A equipe enfatizou ainda que os fundos dos usuários, as autorizações existentes e as integrações em nível de protocolo permanecem seguros e que “o roteamento central entre cadeias do Squid não é afetado” enquanto continua monitorando a situação e coordenando com as empresas de segurança.

No entanto, a ótica é ruim. Como aponta o artigo da KuCoin, as manchetes inevitavelmente combinam “Squid” e “hacking”, mesmo que o raio de explosão seja limitado ao desleixado módulo Safe. A única conexão real com o projeto é a marca e o uso do Squid como um dos vários roteadores integrados.

Pesquisadores de segurança há muito alertam que a funcionalidade do Gnosis Safe vem com a ressalva de que, se sua lógica apresentar falhas, os módulos conectados ao Safe podem realizar transações sem a confirmação do proprietário, e foi exatamente isso que aconteceu aqui se a verificação de string fixa for ignorada.

Para o ecossistema mais amplo de extensão de cadeia cruzada e carteira, o incidente SquidRouterModule é outro exemplo concreto de como a capacidade de composição e as suposições de segurança preguiçosas de módulos periféricos podem abrir superfícies de ataque completamente fora dos protocolos e da auditoria do próprio protocolo.

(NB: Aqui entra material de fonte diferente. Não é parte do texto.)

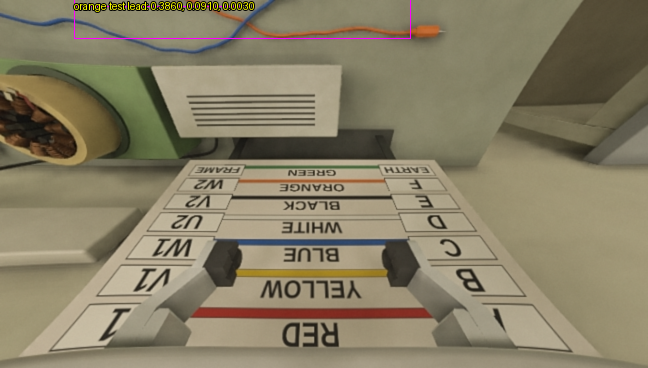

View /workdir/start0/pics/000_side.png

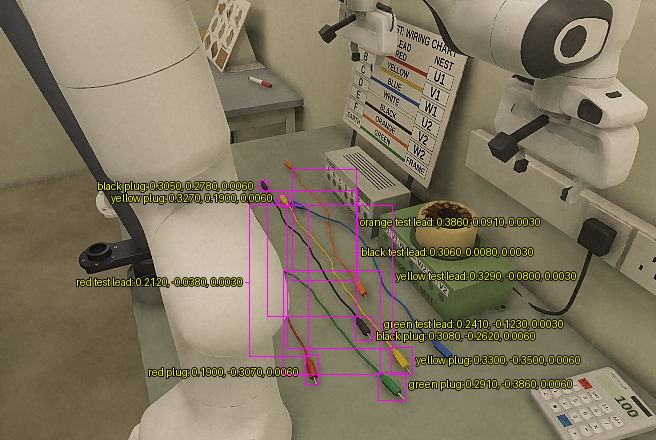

Isso também destaca uma realidade dolorosa para equipes de infraestrutura como o Squid, que Axelar descreve como “um protocolo que permite roteamento de liquidez entre cadeias e swaps por meio de um único SDK”. Mesmo que seus próprios contratos sejam sólidos, os wrappers de terceiros que negligenciam a higiene básica de segurança ainda podem arrastar sua marca para as manchetes devido a explorações.